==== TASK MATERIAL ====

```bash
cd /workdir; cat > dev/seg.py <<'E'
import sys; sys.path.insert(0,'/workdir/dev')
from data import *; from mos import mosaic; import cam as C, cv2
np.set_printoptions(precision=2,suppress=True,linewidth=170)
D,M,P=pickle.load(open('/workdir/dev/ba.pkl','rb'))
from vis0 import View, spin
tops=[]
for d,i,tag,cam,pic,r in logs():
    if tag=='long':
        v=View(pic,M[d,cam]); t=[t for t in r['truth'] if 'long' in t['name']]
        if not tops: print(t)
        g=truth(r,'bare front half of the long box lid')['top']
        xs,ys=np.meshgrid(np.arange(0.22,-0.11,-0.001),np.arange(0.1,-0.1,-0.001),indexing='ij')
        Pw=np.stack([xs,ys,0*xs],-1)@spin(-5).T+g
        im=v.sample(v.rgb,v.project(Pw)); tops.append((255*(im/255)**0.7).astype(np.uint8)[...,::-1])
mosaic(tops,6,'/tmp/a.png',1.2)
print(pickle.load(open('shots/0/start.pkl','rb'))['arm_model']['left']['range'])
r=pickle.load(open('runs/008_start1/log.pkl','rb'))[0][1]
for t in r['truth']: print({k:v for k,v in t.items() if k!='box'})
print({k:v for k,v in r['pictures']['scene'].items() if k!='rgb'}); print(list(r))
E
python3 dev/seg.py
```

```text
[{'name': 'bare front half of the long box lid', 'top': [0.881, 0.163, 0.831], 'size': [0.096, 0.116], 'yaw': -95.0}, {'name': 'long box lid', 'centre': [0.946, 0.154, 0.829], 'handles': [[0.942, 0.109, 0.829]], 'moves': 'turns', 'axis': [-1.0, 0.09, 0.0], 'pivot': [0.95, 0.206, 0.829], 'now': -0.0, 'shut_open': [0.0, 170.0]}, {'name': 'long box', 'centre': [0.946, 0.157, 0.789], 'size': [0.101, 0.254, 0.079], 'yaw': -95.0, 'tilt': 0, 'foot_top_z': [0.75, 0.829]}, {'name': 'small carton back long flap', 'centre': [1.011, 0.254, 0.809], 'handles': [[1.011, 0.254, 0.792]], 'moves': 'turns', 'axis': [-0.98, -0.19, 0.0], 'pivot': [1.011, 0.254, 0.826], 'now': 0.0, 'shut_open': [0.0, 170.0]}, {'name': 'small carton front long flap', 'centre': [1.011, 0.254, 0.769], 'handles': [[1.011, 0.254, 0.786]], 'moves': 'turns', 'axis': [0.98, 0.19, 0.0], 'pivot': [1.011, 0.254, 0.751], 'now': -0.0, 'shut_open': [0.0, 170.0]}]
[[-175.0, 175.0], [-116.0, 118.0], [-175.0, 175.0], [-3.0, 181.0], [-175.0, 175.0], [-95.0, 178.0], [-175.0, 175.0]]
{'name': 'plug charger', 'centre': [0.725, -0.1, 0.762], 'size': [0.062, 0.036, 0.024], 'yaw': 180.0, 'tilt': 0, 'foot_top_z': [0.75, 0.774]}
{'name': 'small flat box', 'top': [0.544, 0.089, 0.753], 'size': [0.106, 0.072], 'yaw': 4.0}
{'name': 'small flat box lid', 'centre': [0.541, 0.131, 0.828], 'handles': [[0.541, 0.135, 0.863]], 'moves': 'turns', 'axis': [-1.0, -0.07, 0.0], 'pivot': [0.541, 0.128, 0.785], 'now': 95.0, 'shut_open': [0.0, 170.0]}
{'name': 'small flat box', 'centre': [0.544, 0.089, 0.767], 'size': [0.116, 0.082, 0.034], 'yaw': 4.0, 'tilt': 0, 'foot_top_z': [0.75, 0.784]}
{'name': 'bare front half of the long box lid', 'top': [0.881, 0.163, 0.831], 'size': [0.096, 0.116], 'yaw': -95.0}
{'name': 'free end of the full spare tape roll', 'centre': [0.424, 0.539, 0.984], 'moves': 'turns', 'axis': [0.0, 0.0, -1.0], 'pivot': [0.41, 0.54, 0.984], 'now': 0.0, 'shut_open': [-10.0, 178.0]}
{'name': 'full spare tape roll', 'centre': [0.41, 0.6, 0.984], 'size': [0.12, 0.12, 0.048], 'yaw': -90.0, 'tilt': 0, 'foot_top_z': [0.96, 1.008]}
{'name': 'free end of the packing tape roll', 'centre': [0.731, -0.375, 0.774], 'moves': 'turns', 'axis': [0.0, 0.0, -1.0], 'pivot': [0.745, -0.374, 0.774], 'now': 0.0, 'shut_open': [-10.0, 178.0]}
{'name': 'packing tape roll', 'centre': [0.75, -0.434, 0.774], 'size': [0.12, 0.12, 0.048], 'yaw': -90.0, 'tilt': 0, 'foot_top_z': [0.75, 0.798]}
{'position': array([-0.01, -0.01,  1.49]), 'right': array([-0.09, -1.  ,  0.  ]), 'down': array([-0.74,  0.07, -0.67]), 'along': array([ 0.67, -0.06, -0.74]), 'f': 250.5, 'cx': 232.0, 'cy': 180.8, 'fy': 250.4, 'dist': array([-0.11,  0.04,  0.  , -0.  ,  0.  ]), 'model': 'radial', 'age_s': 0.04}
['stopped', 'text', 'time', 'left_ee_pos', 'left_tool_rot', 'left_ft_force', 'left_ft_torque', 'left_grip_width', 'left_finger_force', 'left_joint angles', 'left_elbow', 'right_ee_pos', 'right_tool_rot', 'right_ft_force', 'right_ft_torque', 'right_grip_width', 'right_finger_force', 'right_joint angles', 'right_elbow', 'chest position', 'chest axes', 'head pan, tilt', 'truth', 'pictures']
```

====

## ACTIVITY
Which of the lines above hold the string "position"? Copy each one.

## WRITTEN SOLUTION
{'position': array([-0.01, -0.01,  1.49]), 'right': array([-0.09, -1.  ,  0.  ]), 'down': array([-0.74,  0.07, -0.67]), 'along': array([ 0.67, -0.06, -0.74]), 'f': 250.5, 'cx': 232.0, 'cy': 180.8, 'fy': 250.4, 'dist': array([-0.11,  0.04,  0.  , -0.  ,  0.  ]), 'model': 'radial', 'age_s': 0.04}
['stopped', 'text', 'time', 'left_ee_pos', 'left_tool_rot', 'left_ft_force', 'left_ft_torque', 'left_grip_width', 'left_finger_force', 'left_joint angles', 'left_elbow', 'right_ee_pos', 'right_tool_rot', 'right_ft_force', 'right_ft_torque', 'right_grip_width', 'right_finger_force', 'right_joint angles', 'right_elbow', 'chest position', 'chest axes', 'head pan, tilt', 'truth', 'pictures']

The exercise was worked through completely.